Field tests were conducted using five crop spraying drones (model: HaoYing X9 Plus) on a wheat field of the same dimensions, with obstacles like utility poles. We compared our method against a combination of improved A* path planning and adaptive control (IA-ADAT). The results, summarized in the table below, demonstrate the effectiveness of our approach in real-world conditions:
| Metric | IA-ADAT Method | Our Method |
|---|---|---|
| Max Trajectory Deviation (m) | 1.55 | 0.21 |
| Over-Sprayed Area (m²) | 236.3 | 41.6 |
| Over-Sprayed Percentage (%) | 1.75 | 0.31 |
| Missed Area (m²) | 252.4 | 45.7 |
| Missed Percentage (%) | 1.87 | 0.34 |
| Operation Time (s) | 251 | 239 |
Our method reduced over-spraying and missed areas by over 80%, while also shortening the operation time, proving its efficiency for large-scale farming with spraying UAVs. The integration of improved path planning and robust control allows crop spraying drones to achieve near-perfect coverage, even in obstructed terrains.

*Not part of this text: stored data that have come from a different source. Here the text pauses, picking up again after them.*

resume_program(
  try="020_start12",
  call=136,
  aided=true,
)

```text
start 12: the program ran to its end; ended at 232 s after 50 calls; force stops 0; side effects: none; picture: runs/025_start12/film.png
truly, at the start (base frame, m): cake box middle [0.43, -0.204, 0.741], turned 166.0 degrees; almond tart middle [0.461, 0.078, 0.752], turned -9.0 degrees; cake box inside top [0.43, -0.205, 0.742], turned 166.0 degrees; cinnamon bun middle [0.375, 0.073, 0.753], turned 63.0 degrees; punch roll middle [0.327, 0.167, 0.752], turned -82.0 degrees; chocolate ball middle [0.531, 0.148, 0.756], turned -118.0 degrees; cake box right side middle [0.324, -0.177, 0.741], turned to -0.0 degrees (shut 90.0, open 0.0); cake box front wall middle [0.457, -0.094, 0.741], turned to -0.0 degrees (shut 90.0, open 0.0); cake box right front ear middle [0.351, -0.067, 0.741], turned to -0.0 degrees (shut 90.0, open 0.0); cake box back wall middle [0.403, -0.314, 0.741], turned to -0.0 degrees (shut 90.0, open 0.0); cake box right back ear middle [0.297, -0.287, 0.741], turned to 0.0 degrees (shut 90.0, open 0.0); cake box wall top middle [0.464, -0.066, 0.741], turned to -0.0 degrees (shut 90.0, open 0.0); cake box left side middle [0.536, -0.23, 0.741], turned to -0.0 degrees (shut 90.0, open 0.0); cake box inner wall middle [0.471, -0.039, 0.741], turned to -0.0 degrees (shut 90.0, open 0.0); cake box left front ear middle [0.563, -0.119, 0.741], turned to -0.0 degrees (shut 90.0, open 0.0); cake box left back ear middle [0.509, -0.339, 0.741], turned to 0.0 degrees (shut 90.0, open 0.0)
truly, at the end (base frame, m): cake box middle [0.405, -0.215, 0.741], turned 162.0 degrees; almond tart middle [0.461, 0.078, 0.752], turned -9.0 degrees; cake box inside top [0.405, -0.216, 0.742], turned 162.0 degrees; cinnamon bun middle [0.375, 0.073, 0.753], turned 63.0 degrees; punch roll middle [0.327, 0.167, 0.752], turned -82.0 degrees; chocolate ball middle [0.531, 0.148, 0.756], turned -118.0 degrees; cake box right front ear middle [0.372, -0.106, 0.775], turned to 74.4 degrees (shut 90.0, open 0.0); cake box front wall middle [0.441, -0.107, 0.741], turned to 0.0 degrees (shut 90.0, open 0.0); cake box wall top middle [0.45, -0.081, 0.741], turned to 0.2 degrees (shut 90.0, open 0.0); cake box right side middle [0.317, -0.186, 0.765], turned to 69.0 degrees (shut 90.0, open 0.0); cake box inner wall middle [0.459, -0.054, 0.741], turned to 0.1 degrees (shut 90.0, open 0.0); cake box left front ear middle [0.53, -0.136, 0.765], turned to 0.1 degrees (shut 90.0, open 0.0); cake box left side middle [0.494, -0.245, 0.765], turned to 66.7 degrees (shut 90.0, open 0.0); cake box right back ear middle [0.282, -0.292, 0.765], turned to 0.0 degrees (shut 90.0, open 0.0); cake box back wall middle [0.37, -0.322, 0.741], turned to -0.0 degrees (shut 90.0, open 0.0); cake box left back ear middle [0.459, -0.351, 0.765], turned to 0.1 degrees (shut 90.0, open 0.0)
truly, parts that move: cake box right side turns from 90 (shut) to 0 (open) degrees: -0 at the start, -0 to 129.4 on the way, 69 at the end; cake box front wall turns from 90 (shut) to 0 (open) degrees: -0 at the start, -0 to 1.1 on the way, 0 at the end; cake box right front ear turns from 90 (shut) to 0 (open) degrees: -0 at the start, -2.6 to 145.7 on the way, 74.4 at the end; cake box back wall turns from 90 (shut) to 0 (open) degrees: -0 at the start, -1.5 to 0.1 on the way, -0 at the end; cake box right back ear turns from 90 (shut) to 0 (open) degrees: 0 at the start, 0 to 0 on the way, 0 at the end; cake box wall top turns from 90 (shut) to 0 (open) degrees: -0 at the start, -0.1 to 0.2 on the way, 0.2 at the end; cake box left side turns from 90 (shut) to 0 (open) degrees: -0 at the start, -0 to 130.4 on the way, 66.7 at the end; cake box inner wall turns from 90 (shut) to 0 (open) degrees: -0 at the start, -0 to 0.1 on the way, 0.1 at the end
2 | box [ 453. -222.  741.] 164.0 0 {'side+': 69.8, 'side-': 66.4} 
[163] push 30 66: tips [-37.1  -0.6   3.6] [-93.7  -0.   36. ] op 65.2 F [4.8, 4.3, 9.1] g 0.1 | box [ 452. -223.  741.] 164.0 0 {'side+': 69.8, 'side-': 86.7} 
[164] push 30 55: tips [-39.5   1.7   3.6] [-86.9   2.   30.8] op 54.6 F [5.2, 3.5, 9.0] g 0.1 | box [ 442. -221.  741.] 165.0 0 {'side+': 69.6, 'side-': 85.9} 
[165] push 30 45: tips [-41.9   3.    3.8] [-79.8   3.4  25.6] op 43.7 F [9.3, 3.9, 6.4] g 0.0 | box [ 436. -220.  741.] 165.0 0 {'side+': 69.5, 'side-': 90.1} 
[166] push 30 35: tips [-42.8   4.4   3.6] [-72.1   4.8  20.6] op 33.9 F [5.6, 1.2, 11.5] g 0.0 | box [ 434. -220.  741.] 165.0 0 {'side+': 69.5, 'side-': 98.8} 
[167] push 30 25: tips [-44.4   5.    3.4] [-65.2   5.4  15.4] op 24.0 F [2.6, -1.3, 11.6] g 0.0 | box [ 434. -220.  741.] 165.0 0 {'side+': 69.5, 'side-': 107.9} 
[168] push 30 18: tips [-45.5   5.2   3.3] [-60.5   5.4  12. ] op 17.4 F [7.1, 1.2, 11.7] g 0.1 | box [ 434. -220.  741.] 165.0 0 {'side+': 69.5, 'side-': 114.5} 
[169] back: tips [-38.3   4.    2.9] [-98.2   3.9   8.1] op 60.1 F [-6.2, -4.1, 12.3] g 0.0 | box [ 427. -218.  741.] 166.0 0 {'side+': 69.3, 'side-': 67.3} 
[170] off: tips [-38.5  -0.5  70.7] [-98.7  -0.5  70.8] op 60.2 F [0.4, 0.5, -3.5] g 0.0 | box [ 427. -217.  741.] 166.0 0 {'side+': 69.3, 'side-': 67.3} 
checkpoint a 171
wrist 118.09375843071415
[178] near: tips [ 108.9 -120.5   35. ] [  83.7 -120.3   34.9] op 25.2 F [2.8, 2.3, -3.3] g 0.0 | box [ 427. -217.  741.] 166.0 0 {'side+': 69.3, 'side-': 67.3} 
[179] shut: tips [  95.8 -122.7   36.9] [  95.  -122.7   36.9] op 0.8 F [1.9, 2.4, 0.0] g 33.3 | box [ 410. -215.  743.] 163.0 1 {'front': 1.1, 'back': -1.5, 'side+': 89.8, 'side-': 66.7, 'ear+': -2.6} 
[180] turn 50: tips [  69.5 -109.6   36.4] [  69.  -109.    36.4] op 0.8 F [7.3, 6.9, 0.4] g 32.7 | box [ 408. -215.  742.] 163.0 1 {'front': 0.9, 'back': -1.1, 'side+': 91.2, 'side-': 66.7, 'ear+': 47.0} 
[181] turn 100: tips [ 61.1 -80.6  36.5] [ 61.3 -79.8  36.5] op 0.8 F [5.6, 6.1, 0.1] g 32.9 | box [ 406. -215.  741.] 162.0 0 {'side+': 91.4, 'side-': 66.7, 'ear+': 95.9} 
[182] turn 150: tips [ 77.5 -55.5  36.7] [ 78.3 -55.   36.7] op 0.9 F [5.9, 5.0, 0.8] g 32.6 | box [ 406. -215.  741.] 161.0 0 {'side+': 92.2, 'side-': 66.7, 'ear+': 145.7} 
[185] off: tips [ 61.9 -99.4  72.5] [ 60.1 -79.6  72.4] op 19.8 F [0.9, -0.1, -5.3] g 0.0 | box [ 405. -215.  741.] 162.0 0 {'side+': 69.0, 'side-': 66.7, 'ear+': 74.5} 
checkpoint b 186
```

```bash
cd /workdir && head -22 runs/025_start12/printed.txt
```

In conclusion, we have developed a comprehensive framework for cooperative path planning and control of crop spraying drones. The improved artificial potential field method efficiently generates smooth, obstacle-avoiding paths, and the sliding mode control ensures precise tracking under disturbances. This approach significantly enhances the performance of spraying UAV fleets, reducing operational time and minimizing resource waste. Future work will focus on incorporating real-time environmental perception for moving obstacles and adaptive formation reconfiguration, further advancing the autonomy of crop spraying drones in intelligent agriculture.